Ayaklarımla kapıda uyuyabilir miyim?

Verimli ve yoğun bir günün ardından iyi bir dinlenmek için, kişinin tam bir uykuya ihtiyacı vardır. Sonuçta, genel olarak normal günlük aktivite ve sağlık için önemlidir. Rüyaya ek olarak, iyi bir tatilin ana unsurları dinlenme yeri, yatak, yatak takımı ve elbette ki kişinin içinde bulunduğu pozisyondur.

Kişiyi çevreleyen toplum, sürekli olarak çeşitli kurallar ve işaretler düşünür, yatak odasına mobilya döşemenin nasıl yapılması gerektiğinden endişe ederler. Ama ne zaman yatak örtüsünün yapılması gerektiğini biliyor musunuz? Neden böyle kalıp yargılar ortaya çıkıyor ve bir kişinin bilincini ve eylemlerini etkileme yeteneğine sahipler?

Ayaklarımla kapıda uyuyabilir miyim?

Nüfusun önemli bir kısmı, ayaklarıyla kapıya uymanın kötü olduğunu iddia ediyor. Ama neden yasak? En yaygın cevap, ölülerin ayakları ile ileriye taşınmalarıdır. Anlamaya çalışalım.

Antik çağlardan beri, kapı başka bir dünyaya açılan bir portal olarak kabul edilir. Bedenin uykuda olduğu zamanda ruhun onu terk ettiği bilinmektedir. Odanın etrafında dolaşabilir veya evin dışına çıkabilir. Eğer ayağınızla kapıya uyursanız, o zaman ruh kaybolur ve bedene geri dönmez, çünkü karanlığın ruhları onu krallığına sürükleyebilir.

Antik çağlarda kapıların yönüne atılan bacaklar, bir kişinin evini ve bu dünyayı terk etmek istediğinin açık bir işaretiydi. Çoğu zaman, tıpta, ölüm uyku sırasında kaydedilir, buna "ani ölüm sendromu" denir. Bir kişi, bu dünyayı uyku sırasında, görünür bir sebepten dolayı terk eder.

Böyle bir yönde ilerlemenin de faydalı olmadığını hatırlamak önemlidir. Karanlık güçler, bir işaret gibi, bir manevra gibi davranır ve dinlenmenin ruhunu alıp başka bir dünyaya transfer eder. Ve oradan dönmek imkansız.

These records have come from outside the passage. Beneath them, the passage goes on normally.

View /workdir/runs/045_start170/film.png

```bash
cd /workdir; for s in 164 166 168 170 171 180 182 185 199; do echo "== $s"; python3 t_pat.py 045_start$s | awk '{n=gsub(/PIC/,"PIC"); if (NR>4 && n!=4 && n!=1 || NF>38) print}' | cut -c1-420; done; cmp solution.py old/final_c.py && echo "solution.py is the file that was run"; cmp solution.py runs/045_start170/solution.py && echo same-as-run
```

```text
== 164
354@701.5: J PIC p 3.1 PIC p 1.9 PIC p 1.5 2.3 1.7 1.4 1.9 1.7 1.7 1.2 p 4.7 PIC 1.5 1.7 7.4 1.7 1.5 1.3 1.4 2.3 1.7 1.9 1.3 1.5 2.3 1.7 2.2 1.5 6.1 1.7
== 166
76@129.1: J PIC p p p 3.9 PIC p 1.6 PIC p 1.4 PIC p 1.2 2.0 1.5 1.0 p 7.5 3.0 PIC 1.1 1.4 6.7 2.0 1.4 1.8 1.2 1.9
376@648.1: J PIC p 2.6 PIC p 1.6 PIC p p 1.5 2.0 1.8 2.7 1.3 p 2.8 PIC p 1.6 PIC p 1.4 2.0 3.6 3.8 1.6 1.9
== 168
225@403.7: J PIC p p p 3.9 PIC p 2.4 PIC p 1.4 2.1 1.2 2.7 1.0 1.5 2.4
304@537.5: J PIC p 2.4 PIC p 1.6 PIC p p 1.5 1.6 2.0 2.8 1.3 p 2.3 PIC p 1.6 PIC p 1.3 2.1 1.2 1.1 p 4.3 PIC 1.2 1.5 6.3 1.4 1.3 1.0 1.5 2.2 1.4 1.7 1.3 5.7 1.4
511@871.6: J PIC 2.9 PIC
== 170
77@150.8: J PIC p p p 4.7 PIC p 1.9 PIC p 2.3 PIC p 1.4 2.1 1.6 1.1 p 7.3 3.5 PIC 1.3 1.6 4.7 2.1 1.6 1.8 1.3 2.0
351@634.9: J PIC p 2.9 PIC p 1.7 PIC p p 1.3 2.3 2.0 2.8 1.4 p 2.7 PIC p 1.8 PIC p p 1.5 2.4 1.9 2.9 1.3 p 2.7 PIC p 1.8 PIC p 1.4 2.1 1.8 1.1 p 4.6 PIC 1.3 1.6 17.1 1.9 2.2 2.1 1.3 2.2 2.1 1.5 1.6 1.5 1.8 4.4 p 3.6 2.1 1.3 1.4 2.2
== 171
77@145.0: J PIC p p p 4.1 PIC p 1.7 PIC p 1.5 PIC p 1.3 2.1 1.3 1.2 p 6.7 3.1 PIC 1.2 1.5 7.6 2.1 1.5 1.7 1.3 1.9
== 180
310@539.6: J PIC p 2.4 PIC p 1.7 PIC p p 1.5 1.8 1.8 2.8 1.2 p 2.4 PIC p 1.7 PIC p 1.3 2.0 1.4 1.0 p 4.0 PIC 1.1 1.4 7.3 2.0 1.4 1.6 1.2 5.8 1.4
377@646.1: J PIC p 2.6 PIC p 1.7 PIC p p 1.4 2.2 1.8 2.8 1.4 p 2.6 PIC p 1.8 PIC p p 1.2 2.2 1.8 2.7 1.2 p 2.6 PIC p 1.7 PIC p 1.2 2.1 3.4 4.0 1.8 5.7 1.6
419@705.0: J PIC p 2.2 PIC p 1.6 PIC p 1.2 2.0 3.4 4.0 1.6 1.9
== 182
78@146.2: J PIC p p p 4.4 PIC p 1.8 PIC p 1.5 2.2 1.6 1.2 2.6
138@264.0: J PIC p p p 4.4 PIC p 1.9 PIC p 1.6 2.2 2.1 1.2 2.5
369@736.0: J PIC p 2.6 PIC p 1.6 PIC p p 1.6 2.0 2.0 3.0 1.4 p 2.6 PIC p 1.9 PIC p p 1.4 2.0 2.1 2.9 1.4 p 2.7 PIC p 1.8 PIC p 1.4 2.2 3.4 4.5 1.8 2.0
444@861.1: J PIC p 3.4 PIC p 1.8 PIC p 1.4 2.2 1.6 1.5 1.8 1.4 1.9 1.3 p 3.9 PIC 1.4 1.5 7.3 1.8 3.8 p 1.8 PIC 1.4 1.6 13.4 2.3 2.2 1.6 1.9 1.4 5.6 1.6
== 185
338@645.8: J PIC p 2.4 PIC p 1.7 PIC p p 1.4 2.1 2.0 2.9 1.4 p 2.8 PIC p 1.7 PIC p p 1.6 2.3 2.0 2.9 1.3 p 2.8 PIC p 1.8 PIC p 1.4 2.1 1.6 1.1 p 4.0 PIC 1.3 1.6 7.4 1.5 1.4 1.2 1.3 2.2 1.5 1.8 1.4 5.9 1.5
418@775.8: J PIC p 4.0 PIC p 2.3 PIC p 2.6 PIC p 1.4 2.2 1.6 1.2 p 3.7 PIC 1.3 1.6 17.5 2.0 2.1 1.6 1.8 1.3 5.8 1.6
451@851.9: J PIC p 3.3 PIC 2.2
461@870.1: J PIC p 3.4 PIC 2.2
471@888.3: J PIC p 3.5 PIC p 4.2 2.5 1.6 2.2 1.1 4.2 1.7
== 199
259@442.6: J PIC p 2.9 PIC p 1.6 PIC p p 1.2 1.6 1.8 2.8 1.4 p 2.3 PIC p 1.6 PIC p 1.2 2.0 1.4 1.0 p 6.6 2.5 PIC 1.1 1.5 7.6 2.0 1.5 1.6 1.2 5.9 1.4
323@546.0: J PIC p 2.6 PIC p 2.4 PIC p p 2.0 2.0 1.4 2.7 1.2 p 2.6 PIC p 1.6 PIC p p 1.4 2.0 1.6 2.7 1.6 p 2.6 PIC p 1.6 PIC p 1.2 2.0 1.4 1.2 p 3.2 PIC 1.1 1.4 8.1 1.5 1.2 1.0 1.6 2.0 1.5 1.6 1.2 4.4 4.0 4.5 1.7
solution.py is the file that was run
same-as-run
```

Atalar tarafından dövüldüğü gibi, evdeki ölüler ayaklarıyla ileriye taşınırlar. Ölüm zaten ruhu bedenden uzaklaştırmışsa, evde yapacak başka bir şey yoktur. Mezarlığa giden yolun tamamı, ölenin taşıdığı bir tür yolun yanı sıra, ileriye doğru ayaklarım simgeliyor: “Kendisi, biz sadece eşlik ediyor”.

Kötülük, hastalık ve büyücülük için "hayır"

Önceki nesillerin izleri mevcut ortamda bir iz bıraktı. Kapılara her zaman efsaneler ya da inançlarda özel önem verilmiştir. Ataların ruhlarının evin kapısında yaşadığı uzun süredir söyleniyor. Kendileri hakkında olumlular, ancak dışarıdakiler olumsuz algılıyorlar. Neden olmasın, yeni yapılan karısının kocası, eşikten, klanla olan bağlantısından bahsetmek zorundadır.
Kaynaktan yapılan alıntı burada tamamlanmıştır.